AI Forensics: Thousands of men in Telegram groups trading nonconsensual images, spyware and doxing

The findings
It has been reported that researchers at the algorithmic auditing nonprofit AI Forensics analyzed nearly 2.8 million messages across 16 Italian and Spanish Telegram communities and found more than 24,000 members posting 82,723 images, videos and audio files over six weeks. The research, summarized in Wired, flags a sprawling underground marketplace where abusive content and services circulate openly — from manipulated intimate photos to paid “spy” tools. These are not fringe chats. They are large, active communities with real victims.
What they're sharing
The content cataloged runs from nonconsensual intimate images and “nudifying” services to folders sellers allegedly claim include child sexual abuse material, incest and rape. It’s grim. And personal. Silvia Semenzin of AI Forensics warns the majority of victims are ordinary women — often people the perpetrators know — who sometimes don’t even know their pictures have been shared or altered. Who gets hurt most? Friends, partners, exes. The emotional punch here: this is privacy invasion that quickly becomes violence.
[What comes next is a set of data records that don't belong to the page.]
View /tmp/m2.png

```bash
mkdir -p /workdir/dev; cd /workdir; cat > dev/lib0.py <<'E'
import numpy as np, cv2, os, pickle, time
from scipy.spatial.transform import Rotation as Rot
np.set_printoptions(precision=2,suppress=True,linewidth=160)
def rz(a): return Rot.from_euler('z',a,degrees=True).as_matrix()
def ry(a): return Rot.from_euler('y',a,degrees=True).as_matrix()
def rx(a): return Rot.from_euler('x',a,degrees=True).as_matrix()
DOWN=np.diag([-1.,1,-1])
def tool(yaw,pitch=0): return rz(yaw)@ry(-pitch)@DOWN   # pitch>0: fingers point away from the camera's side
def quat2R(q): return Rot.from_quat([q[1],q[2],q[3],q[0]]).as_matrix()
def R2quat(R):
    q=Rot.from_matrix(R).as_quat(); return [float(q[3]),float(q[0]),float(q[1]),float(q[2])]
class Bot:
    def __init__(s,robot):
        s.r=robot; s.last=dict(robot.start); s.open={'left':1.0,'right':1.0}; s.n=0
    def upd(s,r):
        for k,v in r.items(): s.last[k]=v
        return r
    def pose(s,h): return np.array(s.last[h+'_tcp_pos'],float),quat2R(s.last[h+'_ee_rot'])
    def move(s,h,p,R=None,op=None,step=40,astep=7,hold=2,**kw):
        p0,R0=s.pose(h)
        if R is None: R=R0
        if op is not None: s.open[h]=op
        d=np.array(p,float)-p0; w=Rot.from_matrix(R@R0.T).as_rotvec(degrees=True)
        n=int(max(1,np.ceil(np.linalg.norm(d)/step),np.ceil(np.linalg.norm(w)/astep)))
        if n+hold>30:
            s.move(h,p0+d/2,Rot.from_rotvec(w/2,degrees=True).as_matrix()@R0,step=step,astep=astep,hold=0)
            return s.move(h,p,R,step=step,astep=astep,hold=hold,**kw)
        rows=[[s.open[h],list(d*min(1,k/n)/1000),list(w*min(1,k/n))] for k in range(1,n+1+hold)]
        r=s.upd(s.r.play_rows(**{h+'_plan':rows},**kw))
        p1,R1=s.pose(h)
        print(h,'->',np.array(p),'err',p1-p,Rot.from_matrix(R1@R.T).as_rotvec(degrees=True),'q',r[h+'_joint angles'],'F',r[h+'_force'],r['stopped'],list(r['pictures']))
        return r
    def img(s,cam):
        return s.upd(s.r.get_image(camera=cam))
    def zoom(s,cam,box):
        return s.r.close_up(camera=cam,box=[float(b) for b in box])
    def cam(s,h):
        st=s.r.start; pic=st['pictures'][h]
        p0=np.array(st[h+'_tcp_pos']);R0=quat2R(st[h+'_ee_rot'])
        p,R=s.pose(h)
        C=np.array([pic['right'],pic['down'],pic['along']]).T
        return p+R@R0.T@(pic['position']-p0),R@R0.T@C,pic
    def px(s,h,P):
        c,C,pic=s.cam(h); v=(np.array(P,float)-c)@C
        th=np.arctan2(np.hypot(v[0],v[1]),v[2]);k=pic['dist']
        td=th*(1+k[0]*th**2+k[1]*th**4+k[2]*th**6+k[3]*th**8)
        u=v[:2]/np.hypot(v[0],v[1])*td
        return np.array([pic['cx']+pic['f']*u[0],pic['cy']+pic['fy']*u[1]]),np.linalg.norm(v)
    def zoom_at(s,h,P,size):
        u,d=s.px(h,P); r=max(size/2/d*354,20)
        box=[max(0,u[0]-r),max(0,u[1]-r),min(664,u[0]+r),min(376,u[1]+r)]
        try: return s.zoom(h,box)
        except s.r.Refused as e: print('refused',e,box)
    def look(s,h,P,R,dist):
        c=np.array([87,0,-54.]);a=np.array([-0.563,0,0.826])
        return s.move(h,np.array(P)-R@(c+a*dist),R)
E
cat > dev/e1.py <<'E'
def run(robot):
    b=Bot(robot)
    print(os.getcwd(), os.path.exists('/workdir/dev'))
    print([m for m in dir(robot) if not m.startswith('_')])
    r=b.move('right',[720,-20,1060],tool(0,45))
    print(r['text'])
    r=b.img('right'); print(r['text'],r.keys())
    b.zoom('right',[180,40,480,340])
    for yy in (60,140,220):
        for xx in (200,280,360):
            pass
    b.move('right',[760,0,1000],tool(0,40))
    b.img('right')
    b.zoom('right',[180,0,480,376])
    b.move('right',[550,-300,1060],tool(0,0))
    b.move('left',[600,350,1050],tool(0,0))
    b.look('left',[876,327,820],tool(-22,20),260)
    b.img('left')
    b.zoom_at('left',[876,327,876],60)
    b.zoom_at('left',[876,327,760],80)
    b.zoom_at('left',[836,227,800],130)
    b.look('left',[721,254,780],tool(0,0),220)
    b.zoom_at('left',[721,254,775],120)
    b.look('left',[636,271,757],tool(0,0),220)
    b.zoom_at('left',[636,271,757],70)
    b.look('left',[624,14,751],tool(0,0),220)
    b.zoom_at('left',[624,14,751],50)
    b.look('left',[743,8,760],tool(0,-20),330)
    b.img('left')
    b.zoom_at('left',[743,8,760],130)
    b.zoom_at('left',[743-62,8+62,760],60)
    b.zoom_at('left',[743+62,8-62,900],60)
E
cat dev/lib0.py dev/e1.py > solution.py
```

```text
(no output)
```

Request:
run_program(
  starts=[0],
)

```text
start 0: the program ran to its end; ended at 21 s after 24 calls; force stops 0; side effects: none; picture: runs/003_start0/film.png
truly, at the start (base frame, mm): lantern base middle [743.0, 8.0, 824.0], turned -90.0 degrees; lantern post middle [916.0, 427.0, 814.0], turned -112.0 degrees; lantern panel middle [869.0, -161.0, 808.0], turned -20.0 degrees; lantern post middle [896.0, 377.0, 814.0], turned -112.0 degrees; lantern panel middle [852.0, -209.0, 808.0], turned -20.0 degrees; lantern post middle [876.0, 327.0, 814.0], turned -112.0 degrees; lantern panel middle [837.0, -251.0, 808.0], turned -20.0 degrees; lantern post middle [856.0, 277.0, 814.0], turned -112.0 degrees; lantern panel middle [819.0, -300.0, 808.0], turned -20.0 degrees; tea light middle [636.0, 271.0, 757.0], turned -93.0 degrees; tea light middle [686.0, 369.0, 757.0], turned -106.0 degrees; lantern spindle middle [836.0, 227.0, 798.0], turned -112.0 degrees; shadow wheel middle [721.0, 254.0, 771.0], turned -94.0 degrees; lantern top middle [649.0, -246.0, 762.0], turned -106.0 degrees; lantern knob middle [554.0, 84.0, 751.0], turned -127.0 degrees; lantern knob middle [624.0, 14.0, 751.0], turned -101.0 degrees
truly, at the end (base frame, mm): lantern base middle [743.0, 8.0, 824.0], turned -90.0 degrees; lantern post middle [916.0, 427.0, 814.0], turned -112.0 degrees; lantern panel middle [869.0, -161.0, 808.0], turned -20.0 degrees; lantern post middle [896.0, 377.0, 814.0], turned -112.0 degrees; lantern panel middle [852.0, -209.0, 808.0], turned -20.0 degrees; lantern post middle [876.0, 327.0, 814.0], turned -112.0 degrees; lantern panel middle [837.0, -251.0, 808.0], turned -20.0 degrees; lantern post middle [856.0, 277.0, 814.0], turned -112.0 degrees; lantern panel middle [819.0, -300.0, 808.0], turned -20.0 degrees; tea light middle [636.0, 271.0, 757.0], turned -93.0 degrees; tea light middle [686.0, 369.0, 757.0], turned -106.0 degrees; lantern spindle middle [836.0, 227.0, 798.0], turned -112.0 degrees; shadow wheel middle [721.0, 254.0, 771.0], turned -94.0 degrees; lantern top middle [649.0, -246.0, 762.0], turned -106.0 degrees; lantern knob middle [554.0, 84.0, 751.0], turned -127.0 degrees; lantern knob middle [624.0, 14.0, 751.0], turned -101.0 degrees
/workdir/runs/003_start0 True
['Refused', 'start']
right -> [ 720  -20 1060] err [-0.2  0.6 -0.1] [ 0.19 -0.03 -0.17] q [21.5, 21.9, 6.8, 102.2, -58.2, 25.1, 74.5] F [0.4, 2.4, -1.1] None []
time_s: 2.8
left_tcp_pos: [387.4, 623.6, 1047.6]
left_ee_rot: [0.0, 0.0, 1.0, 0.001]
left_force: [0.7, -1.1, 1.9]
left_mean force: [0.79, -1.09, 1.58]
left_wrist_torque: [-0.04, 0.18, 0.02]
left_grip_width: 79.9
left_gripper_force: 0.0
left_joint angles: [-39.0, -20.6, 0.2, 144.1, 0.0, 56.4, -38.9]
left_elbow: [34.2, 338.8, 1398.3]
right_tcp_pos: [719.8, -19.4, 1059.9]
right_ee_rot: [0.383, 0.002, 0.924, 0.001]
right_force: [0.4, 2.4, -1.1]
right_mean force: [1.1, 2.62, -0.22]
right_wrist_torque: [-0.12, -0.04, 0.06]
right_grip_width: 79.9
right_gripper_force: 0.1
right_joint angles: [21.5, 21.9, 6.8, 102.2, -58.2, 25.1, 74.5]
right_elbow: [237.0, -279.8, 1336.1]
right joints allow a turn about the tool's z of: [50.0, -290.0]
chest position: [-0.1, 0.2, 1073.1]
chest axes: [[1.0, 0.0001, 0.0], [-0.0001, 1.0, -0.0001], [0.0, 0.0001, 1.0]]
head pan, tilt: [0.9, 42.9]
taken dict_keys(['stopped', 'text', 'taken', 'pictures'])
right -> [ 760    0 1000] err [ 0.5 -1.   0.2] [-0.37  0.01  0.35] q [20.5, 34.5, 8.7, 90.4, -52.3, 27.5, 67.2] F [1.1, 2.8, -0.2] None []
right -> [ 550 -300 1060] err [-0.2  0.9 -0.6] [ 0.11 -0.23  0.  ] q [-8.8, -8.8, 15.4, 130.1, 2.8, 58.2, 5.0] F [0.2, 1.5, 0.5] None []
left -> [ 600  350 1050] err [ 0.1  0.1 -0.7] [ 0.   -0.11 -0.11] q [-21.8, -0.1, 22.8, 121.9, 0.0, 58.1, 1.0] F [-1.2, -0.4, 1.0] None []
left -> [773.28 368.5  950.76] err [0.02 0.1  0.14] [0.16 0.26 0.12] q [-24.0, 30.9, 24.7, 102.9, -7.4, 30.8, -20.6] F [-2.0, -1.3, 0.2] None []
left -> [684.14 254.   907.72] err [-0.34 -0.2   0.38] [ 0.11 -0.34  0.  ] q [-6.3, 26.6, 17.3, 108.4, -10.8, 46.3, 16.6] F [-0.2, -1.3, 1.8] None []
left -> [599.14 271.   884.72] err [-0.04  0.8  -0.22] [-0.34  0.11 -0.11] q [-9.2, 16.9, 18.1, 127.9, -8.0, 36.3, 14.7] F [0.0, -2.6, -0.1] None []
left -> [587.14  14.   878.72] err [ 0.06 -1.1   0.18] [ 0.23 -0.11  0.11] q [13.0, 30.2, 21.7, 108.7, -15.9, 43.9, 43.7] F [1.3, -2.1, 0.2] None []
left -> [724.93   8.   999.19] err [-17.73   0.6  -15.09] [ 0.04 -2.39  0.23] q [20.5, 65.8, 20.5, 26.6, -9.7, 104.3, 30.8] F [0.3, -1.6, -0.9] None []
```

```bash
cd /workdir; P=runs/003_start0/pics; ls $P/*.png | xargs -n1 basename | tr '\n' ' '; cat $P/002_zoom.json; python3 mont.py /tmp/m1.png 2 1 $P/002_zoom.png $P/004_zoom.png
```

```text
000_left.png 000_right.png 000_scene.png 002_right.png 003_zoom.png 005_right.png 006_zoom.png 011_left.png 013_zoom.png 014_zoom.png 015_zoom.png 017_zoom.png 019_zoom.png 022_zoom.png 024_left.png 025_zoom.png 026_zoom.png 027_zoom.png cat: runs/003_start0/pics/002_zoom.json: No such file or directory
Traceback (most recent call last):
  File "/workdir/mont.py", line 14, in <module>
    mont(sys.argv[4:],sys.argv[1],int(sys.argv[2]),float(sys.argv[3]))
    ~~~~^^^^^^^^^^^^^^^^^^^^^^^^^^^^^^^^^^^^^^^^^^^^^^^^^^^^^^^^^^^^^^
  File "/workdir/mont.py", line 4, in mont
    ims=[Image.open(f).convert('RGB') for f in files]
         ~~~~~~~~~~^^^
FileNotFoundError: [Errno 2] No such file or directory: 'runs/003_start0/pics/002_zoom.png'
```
Hacking, spyware and doxing on offer
Researchers counted more than 18,000 references to spying or spy-related services. Posts promising “professional hacking on commission” allegedly advertise access to phone galleries, anonymous social-media account takeovers and doxing victims by sharing profile links and phone numbers. Buyers ask for bots that can extract private photos. It reads like a how-to for digital stalking. Easy to acquire, easy to weaponize — and, the report suggests, often used against people in the perpetrators’ own circles.
Platform pushback and a regulatory tug-of-war
Telegram says it removes “millions” of items daily using custom AI tools and points to policies banning nonconsensual imagery, doxing and illegal sales. Meanwhile, Pavel Durov is publicly fighting state blocks and quietly defending a platform long accused of harboring extremist and criminal content; he is also under criminal investigation in France for alleged activity on the app. AI Forensics argues Telegram should be classed as a “very large online platform” under EU online-safety rules to force stricter oversight. Free-speech rhetoric meets real-world harm — and the question now is whether regulators will step in before more lives are upended.